Miserable Ever After: As CNN Frets over Diversity In Children Books the Numbers Slay Prejudice


They are wringing hands over kids book demographics, but the problem may be less Grimm.


As we know these days everything – EVERY thing – needs to be deemed problematic. This is the addiction of the activist-social justice generation that is gradually taking the reins in this country. If there is a dearth of phobic-infused issues then the crisis has to be created.


The motive behind this is the desire to wield power and to then be the source of a solution. It is self-importance positioned as selflessness, posing as philanthropic for the sake of self-aggrandizement. It is a method not too dissimilar to the pharmaceutical companies – once a social malady is fabricated the remedy is then offered.

The latest comes via CNN International which peeked into the world of children’s publishing and, little surprise, in self-fulfilling prophecy there are issues to be found! The outlet cites a study that declares the amount of books aimed at African American readers is — well, lower than some arbitrary threshold number, we guess.
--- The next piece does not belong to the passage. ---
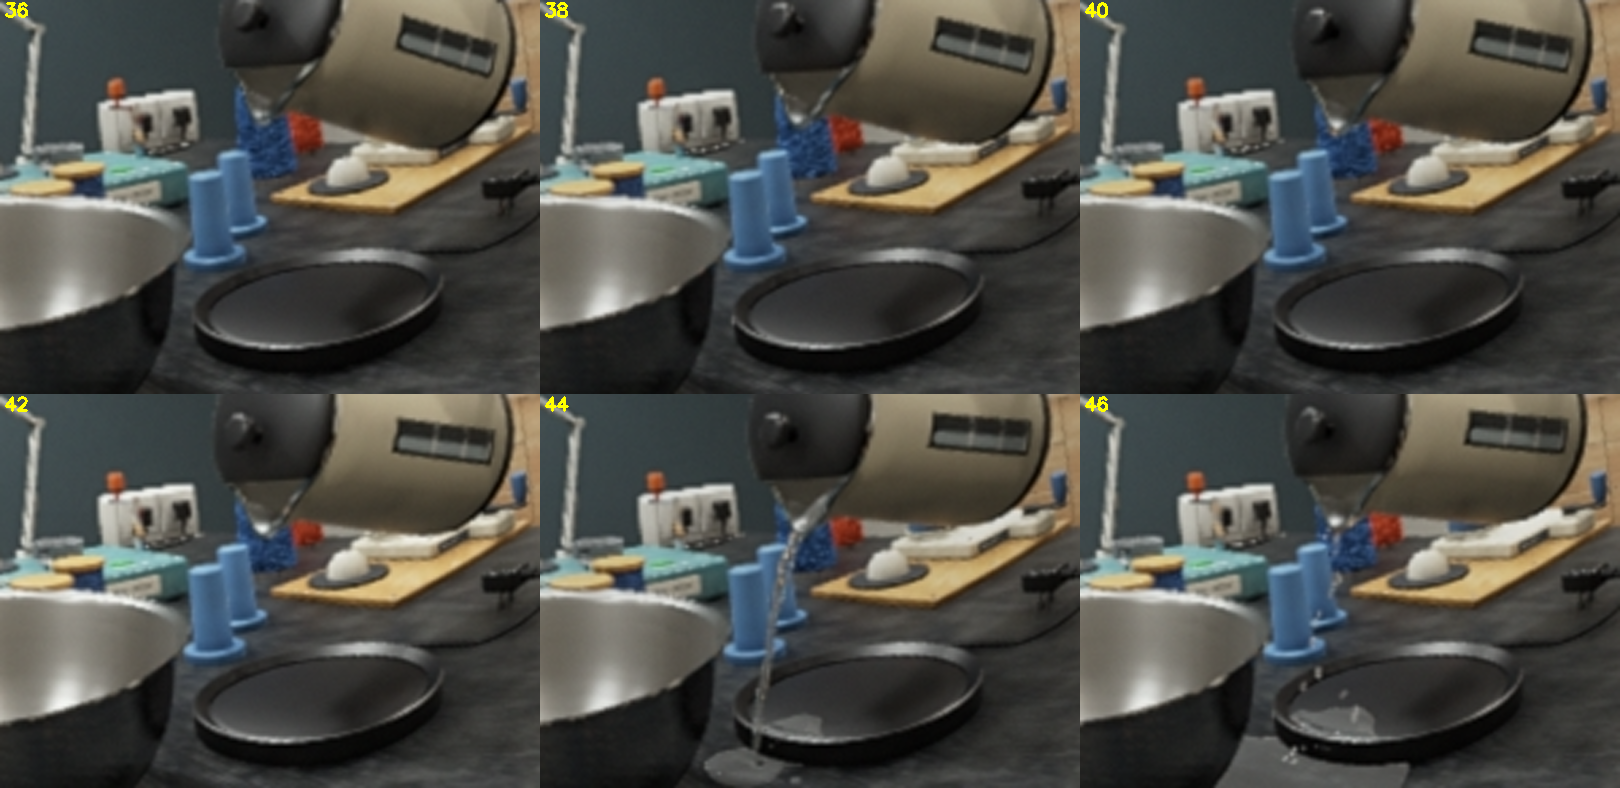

Yet despite the young writer’s best efforts, statistics suggest “black girl books” are still in short supply. Just 9% of children’s books published in the US in 2017 featured African or African American characters — according to data from the Cooperative Children’s Book Center (CCBC) which has been measuring representation in children’s books since 1985.


That study, not surprisingly, is blatantly flawed when it comes to tabulation. In counting the characters in books they elected to dismiss those who were secondary characters (friends, neighbors ect.). Also not counted were those characters who were not explicitly acknowledged as a particular race; so while portrayed as a POC if their ethnicity was not firmly established they did not count, and thus were not counted.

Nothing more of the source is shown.